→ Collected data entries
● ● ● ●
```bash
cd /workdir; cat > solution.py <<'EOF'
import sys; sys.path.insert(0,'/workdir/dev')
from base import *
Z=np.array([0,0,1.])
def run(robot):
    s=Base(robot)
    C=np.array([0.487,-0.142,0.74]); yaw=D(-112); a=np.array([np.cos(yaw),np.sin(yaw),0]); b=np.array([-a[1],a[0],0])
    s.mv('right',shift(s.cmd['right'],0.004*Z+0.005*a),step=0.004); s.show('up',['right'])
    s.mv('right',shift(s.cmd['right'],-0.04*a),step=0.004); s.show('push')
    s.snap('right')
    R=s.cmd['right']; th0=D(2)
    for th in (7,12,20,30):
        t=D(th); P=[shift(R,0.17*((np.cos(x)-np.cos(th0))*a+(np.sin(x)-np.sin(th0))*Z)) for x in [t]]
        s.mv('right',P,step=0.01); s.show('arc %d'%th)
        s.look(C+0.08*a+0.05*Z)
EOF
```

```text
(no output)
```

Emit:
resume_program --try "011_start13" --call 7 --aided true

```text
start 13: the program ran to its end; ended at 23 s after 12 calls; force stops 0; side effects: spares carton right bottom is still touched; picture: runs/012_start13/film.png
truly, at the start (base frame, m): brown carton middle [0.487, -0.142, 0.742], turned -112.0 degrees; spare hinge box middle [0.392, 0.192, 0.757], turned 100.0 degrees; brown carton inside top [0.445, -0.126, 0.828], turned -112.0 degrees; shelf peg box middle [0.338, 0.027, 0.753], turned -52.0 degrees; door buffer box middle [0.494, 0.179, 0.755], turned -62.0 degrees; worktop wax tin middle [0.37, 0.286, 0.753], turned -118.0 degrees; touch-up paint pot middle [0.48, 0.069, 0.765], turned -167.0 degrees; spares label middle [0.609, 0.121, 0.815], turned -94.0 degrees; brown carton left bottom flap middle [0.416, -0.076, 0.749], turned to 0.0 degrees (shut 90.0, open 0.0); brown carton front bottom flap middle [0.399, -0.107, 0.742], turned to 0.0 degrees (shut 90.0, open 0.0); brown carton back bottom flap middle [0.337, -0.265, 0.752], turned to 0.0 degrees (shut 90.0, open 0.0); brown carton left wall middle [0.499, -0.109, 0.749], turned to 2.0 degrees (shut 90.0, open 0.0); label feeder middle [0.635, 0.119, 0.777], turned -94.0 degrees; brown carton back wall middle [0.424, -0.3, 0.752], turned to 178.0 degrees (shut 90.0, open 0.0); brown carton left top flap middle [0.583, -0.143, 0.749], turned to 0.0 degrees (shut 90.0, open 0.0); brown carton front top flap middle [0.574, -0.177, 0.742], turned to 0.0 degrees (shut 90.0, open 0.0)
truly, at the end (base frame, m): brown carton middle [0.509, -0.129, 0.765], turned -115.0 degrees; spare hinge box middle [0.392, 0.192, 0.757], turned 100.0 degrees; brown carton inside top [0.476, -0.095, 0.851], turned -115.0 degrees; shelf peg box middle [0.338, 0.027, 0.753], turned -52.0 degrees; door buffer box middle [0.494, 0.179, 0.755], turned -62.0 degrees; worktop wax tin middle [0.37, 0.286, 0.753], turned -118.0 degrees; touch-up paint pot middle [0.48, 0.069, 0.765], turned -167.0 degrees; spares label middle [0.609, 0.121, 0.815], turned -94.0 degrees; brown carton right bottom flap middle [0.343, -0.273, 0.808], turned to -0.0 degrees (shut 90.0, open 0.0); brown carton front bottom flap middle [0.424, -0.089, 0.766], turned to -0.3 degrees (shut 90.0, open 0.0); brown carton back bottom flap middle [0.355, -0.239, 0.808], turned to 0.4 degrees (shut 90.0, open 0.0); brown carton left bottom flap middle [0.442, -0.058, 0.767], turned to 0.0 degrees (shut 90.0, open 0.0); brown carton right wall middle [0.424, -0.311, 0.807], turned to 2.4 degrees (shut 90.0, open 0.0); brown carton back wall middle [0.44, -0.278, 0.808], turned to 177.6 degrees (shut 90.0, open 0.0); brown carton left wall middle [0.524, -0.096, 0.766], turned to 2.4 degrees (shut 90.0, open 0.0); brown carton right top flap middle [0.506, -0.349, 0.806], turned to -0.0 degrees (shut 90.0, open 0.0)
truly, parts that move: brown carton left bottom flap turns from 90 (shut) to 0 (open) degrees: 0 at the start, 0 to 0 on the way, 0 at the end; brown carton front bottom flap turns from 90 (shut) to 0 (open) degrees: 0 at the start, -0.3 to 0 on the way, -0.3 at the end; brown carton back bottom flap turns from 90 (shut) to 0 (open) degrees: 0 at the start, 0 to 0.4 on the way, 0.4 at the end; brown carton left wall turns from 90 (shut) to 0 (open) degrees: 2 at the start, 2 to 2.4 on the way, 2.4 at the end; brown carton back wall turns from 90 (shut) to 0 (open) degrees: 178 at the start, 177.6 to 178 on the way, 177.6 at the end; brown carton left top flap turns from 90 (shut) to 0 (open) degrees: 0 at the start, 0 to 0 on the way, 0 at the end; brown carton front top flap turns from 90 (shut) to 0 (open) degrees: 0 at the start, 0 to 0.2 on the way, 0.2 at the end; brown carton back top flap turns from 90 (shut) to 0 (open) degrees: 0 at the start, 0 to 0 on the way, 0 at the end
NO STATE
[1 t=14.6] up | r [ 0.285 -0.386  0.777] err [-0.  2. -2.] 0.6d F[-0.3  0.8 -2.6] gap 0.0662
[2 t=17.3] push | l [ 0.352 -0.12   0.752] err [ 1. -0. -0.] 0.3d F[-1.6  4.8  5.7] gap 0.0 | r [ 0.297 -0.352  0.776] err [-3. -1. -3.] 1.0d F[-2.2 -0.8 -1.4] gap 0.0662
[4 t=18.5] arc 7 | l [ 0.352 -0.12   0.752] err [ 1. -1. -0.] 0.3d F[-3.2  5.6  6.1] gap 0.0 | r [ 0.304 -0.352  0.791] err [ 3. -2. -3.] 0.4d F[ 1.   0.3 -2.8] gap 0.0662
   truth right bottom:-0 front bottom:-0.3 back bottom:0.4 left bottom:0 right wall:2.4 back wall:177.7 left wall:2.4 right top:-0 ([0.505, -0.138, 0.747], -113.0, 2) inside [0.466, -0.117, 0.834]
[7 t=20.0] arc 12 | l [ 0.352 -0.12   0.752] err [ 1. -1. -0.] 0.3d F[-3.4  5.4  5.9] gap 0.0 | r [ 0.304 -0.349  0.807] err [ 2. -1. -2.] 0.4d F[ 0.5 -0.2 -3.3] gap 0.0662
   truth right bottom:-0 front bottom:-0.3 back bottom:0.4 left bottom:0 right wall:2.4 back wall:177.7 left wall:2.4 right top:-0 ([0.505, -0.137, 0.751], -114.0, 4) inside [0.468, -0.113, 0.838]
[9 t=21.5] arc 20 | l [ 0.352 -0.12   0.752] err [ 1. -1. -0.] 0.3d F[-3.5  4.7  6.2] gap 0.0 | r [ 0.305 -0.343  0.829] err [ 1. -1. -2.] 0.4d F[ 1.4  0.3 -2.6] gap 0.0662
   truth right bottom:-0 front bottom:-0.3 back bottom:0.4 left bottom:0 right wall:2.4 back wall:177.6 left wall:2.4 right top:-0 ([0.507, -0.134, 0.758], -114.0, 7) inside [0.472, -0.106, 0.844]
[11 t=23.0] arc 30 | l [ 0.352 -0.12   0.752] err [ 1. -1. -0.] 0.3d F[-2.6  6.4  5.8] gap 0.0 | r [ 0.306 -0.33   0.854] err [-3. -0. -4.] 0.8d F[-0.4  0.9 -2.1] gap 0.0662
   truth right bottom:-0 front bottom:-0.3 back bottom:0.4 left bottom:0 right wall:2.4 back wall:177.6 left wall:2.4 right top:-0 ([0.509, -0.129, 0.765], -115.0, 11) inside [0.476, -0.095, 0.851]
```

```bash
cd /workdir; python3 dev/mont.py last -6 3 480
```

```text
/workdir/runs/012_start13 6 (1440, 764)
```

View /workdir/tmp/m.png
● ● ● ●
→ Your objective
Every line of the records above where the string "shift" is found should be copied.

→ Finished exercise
    s.mv('right',shift(s.cmd['right'],0.004*Z+0.005*a),step=0.004); s.show('up',['right'])
    s.mv('right',shift(s.cmd['right'],-0.04*a),step=0.004); s.show('push')
        t=D(th); P=[shift(R,0.17*((np.cos(x)-np.cos(th0))*a+(np.sin(x)-np.sin(th0))*Z)) for x in [t]]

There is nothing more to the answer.